フランシス・フォード・コッポラが理想都市を舞台に描く一大叙事詩「メガロポリス」
巨匠フランシス・フォード・コッポラが構想に40年を費やし、理想都市を舞台に波乱のドラマを紡いだ一大叙事詩「メガロポリス」が、6月20日(金)より全国公開される(IMAX®上映あり)。ポスタービジュアルと予告編が到着した。
舞台はアメリカの大都市ニューローマ。そこでは貧富の格差が社会問題となっていた。天才建築家のカエサル・カティリナは新都市〈メガロポリス〉の開発を推進するが、財政難の中で利権に固執する市長のフランクリン・キケロと対立。さらに一族の策謀に巻き込まれ、絶体絶命の危機を迎える──。
H.G.ウェルズ原作の映画「来るべき世界」に触発されたコッポラは、1980年代より脚本を構想。そして2001年には台本の読み合わせを行うなど撮影の準備を進めていたが、同時多発テロにより中断を余儀なくされ、2007年には支援も途絶え、企画は暗礁に乗り上げる。
それでも諦めなかった理由を「この作品は私の中でまだ孵化し続けていた。というのも、私は作り方を知らない映画を作るのが好きだからだ。作り方を知らなければ、映画が作り方を教えてくれる。それに耳を傾けると、とてもエキサイティングなんだ」とコッポラは説明。約300回も脚本を書き直し、2021年に自身のワイナリーの一部を手放して私財1億2000万ドルを投じ、制作を再開する。そしてキャリアの集大成というべき一作を作り上げた。
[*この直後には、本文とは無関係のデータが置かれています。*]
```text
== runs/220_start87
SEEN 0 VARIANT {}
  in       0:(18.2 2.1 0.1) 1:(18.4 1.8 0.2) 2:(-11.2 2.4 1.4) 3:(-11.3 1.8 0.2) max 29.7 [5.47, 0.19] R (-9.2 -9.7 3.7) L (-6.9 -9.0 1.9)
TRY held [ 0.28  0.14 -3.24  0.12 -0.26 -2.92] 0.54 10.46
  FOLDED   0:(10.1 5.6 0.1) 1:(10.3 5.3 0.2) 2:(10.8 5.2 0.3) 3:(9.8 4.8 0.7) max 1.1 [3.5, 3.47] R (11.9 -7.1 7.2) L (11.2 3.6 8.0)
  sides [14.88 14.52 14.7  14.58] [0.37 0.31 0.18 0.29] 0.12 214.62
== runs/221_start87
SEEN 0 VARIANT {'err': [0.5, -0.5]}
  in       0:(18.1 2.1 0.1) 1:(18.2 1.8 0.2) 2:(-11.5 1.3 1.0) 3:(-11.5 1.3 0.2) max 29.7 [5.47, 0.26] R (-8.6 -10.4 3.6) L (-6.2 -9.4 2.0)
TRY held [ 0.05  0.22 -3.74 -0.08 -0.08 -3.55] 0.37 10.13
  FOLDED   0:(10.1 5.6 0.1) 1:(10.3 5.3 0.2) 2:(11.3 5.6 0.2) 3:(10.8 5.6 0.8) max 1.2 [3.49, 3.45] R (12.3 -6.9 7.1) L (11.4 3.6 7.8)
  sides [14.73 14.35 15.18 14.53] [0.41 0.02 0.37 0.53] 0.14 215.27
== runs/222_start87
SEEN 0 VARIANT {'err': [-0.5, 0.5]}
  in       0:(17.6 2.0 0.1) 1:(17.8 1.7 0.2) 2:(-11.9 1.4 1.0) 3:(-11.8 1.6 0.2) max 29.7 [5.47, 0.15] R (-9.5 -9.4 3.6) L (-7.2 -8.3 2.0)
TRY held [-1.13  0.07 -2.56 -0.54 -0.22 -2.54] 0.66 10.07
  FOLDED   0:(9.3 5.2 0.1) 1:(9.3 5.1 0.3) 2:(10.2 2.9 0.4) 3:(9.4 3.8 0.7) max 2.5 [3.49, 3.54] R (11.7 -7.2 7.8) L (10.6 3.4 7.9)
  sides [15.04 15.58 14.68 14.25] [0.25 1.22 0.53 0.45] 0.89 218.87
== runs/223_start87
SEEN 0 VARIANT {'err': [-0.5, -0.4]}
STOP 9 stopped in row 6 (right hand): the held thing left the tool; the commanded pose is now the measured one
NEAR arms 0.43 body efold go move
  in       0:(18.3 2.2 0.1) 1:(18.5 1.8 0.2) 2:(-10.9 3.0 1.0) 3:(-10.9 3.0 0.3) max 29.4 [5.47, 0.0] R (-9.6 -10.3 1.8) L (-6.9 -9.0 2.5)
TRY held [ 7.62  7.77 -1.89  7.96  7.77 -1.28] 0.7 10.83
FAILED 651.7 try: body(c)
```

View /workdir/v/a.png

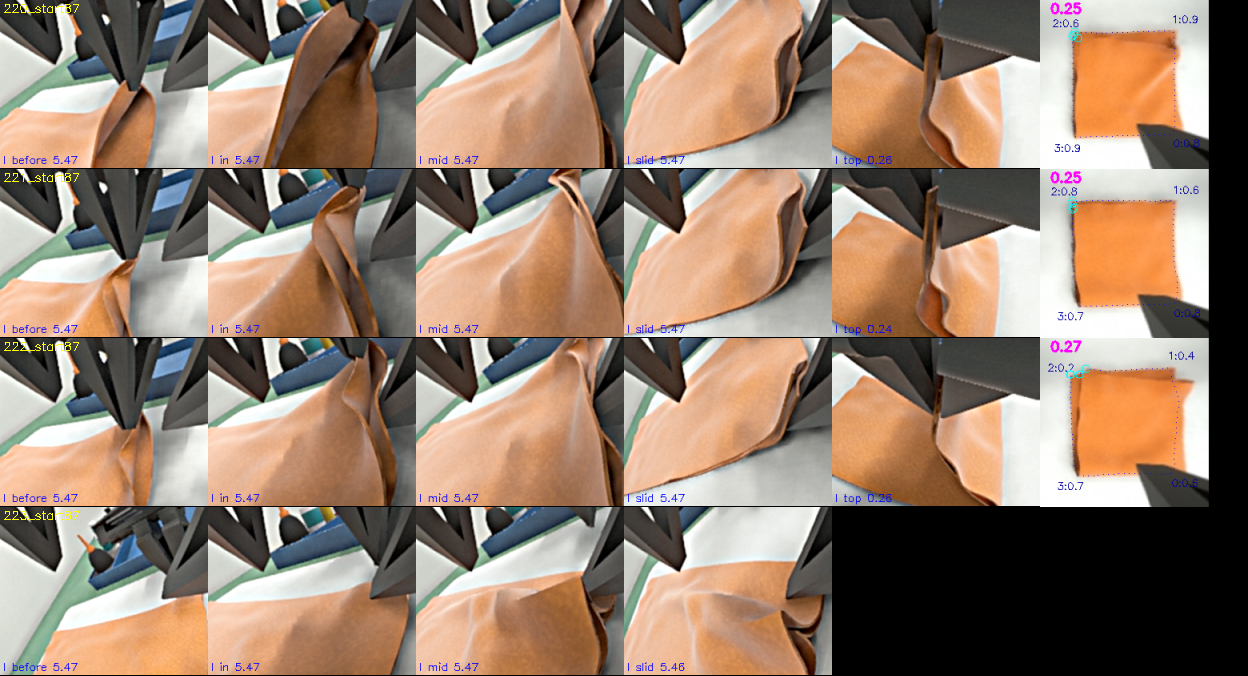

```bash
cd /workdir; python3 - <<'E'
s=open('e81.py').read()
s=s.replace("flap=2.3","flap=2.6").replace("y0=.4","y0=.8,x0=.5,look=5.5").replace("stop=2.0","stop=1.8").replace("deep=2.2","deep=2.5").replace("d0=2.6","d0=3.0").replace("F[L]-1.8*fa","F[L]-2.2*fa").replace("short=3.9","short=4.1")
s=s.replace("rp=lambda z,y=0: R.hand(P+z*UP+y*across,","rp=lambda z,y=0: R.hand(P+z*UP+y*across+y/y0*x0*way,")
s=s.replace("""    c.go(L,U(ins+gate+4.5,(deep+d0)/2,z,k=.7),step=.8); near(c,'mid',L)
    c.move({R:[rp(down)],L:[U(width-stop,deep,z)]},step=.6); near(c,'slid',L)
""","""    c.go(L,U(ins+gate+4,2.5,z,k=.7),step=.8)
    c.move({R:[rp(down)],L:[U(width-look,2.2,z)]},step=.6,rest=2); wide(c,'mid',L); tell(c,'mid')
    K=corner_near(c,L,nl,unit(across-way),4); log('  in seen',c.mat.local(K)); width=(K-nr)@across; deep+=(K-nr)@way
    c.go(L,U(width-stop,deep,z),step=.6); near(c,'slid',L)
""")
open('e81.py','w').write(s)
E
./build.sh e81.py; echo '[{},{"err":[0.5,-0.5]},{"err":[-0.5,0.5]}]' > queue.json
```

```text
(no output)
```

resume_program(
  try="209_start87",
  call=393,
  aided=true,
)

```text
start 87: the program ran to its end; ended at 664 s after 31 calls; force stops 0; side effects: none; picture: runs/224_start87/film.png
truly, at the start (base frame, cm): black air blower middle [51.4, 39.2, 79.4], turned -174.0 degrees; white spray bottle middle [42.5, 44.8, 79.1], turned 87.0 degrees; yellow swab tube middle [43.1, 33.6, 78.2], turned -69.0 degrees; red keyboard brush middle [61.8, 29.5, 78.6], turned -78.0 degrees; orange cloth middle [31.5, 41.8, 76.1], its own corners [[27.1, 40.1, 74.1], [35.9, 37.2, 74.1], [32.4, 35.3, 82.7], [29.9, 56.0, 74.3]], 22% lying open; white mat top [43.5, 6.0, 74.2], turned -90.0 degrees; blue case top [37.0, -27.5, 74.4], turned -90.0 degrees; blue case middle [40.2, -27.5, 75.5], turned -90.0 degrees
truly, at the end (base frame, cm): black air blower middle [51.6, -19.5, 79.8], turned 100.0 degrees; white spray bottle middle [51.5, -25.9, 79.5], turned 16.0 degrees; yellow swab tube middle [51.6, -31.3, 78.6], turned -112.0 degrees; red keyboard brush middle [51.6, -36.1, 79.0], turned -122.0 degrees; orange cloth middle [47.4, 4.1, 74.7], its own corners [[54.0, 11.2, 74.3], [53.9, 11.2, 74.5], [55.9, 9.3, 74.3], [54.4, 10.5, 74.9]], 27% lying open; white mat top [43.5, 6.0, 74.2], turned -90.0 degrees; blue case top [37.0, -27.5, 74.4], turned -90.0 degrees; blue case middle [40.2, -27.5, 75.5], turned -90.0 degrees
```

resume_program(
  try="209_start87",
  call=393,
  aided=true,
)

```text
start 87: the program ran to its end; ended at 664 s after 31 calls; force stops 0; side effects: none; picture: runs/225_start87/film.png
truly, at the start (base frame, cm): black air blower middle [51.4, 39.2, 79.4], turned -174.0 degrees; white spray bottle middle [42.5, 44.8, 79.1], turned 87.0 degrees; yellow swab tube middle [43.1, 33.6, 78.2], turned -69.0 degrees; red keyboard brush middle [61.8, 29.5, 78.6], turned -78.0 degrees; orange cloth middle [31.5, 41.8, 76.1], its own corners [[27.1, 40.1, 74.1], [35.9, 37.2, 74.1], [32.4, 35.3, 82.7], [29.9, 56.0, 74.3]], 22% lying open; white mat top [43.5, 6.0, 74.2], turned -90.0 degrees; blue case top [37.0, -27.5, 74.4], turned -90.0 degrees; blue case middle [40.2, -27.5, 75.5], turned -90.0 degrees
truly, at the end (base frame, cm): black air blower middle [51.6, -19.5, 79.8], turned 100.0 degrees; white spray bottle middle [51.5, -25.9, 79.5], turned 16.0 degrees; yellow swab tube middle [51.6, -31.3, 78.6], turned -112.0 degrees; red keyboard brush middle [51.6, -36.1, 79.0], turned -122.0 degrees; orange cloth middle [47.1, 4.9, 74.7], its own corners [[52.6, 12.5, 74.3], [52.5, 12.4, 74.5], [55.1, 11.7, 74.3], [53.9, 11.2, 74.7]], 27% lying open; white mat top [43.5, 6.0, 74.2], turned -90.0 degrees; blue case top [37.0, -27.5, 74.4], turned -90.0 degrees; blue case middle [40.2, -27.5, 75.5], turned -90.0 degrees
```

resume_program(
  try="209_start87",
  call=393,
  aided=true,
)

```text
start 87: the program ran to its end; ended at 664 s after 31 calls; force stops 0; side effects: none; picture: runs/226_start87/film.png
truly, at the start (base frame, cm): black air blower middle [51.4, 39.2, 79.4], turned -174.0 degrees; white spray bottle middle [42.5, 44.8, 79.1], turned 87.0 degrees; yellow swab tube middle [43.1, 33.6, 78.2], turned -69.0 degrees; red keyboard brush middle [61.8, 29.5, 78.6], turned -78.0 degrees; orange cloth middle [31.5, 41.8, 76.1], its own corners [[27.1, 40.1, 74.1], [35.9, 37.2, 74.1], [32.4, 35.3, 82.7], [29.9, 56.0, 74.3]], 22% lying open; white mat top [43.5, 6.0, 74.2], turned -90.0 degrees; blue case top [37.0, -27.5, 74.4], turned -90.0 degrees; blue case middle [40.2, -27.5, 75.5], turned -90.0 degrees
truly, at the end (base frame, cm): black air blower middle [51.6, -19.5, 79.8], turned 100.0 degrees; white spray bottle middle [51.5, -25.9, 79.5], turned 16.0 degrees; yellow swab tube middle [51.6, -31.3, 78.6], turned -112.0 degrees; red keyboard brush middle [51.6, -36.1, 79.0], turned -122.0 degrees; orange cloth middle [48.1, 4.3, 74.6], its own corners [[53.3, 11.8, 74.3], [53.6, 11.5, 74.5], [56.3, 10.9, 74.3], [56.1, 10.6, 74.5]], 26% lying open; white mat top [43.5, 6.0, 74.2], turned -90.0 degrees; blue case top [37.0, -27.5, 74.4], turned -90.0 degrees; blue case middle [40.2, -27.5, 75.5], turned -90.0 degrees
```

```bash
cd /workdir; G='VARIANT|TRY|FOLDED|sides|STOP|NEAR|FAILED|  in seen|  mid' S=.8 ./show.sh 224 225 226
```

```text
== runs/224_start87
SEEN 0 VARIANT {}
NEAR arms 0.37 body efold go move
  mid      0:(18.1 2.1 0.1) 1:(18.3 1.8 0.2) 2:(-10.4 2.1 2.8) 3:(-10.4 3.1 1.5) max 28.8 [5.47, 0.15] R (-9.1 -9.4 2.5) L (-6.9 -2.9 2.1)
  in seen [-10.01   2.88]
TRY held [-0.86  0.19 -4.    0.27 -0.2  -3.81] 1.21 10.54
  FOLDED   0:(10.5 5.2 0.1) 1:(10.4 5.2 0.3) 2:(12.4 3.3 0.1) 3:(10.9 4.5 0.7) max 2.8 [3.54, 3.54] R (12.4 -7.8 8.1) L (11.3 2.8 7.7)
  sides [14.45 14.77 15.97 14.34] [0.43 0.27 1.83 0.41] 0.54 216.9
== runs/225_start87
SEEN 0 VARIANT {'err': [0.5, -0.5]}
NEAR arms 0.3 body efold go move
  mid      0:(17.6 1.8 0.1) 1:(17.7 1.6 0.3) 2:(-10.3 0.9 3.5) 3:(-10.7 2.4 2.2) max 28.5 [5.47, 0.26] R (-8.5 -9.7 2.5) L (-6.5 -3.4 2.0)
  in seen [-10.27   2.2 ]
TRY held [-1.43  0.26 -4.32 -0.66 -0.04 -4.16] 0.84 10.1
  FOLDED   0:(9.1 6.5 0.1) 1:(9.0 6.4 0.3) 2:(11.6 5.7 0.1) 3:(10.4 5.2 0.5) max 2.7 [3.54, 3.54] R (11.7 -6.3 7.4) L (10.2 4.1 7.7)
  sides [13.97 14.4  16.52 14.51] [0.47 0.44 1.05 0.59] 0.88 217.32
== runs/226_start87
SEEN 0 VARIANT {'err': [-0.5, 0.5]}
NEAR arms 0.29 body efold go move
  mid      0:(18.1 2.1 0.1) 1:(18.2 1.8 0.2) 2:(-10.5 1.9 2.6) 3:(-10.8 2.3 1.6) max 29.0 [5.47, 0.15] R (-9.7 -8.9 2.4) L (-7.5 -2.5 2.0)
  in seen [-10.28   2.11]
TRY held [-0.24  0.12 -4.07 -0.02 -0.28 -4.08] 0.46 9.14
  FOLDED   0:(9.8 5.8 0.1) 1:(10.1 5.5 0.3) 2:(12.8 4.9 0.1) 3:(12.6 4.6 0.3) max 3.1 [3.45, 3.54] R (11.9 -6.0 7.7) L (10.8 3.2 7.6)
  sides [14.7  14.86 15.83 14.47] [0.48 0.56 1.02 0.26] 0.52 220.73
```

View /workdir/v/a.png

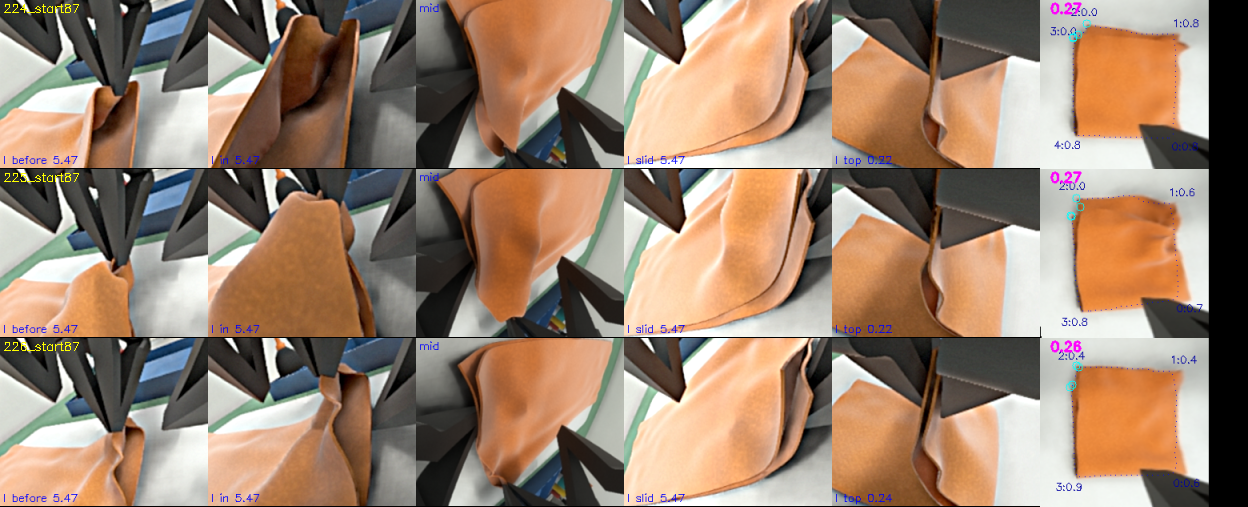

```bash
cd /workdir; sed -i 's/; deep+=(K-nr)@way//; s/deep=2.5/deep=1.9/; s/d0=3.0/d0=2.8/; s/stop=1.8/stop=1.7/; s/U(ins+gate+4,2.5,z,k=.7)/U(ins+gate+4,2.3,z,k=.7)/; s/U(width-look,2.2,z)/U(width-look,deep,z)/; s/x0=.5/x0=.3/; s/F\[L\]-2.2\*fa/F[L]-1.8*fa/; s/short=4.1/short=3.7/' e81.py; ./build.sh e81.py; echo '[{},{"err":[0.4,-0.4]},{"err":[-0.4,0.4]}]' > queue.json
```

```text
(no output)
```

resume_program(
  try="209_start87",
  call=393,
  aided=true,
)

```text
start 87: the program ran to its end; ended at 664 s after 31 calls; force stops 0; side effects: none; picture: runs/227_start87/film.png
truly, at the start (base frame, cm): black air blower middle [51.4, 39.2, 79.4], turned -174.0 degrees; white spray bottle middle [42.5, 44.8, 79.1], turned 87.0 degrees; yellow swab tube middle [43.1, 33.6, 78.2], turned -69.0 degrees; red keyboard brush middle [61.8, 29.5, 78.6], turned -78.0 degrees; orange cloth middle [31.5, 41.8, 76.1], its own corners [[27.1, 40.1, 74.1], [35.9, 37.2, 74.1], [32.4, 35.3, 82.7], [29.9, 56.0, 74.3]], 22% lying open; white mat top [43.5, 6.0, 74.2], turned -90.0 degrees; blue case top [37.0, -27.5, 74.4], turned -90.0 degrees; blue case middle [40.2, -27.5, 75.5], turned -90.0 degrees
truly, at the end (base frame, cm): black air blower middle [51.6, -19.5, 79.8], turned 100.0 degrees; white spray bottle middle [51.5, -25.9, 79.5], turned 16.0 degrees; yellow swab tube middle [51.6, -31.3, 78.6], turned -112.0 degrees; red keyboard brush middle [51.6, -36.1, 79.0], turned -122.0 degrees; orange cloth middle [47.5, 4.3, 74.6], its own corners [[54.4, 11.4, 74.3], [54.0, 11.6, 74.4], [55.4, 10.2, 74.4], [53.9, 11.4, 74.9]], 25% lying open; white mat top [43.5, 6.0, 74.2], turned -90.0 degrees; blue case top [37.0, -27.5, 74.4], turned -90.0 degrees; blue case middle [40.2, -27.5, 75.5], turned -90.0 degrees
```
建築家カエサル・カティリナ役は「スター・ウォーズ」シリーズのアダム・ドライバー、市長フランクリン・キケロ役は「キャプテン・アメリカ:ブレイブ・ニュー・ワールド」のジャンカルロ・エスポジート、キケロの娘のジュリア役は「ワイルド・スピード」シリーズのナタリー・エマニュエルが担当。そしてオーブリー・プラザ、シャイア・ラブーフ、ジョン・ ヴォイト、ローレンス・フィッシュバーン、タリア・シャイア、ジェイソン・シュワルツマン、ダスティン・ホフマンらが脇を固める。
映画は2024年のカンヌ国際映画祭コンペティション部門でプレミア上映され、「映画とその無限の可能性に興奮し続ける映画作家の作品」(The New York Times)、「『メガロポリス』は映画である以上に体験であり、体験として忘れがたい」(Detroit News)と称賛された。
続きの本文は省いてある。